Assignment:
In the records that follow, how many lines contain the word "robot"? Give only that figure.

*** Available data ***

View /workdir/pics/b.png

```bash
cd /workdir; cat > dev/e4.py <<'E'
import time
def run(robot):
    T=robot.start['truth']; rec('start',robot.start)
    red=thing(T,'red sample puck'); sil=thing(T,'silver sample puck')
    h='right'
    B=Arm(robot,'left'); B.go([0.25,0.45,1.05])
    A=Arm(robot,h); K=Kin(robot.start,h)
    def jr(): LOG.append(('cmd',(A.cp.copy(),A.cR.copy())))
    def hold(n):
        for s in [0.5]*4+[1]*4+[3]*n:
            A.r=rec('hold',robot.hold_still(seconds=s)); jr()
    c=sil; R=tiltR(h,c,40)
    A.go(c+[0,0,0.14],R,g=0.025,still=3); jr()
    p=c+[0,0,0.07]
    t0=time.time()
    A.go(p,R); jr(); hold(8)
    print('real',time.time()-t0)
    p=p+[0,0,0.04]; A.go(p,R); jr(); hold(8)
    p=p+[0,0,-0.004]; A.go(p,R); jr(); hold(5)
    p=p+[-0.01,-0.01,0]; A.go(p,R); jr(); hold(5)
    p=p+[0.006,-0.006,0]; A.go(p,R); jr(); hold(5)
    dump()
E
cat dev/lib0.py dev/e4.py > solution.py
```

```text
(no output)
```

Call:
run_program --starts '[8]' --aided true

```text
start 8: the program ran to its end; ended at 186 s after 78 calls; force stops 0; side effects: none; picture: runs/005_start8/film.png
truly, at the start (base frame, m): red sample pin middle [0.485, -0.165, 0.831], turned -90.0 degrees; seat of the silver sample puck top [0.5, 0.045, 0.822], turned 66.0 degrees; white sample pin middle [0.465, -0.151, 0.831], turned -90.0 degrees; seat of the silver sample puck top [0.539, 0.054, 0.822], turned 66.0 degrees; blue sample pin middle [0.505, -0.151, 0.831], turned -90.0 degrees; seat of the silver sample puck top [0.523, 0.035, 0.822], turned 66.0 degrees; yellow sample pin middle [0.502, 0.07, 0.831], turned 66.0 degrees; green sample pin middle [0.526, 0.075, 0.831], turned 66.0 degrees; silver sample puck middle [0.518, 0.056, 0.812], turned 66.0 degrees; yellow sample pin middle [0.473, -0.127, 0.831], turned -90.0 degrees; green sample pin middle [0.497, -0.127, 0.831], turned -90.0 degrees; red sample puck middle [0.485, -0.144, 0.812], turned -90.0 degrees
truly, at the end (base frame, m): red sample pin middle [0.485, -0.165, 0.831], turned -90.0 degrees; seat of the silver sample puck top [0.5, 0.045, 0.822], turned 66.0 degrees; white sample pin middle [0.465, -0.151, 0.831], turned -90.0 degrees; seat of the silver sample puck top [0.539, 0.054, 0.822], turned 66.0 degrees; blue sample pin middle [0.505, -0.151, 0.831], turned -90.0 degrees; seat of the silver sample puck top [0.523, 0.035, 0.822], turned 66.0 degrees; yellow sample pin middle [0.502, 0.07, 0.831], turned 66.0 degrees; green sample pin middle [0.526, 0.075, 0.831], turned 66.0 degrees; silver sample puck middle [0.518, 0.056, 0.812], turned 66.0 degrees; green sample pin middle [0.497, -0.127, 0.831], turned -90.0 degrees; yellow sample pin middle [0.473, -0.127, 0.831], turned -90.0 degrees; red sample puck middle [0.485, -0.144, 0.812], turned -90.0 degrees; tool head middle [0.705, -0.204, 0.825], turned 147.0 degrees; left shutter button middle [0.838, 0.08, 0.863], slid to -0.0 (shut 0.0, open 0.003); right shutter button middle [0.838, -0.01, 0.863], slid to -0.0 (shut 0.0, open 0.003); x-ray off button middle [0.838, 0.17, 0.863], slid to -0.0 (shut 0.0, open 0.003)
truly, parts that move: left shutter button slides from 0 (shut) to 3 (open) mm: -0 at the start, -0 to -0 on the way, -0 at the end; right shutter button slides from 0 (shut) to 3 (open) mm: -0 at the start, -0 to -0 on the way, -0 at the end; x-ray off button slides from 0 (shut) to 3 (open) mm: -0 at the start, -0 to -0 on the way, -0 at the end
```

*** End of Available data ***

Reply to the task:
5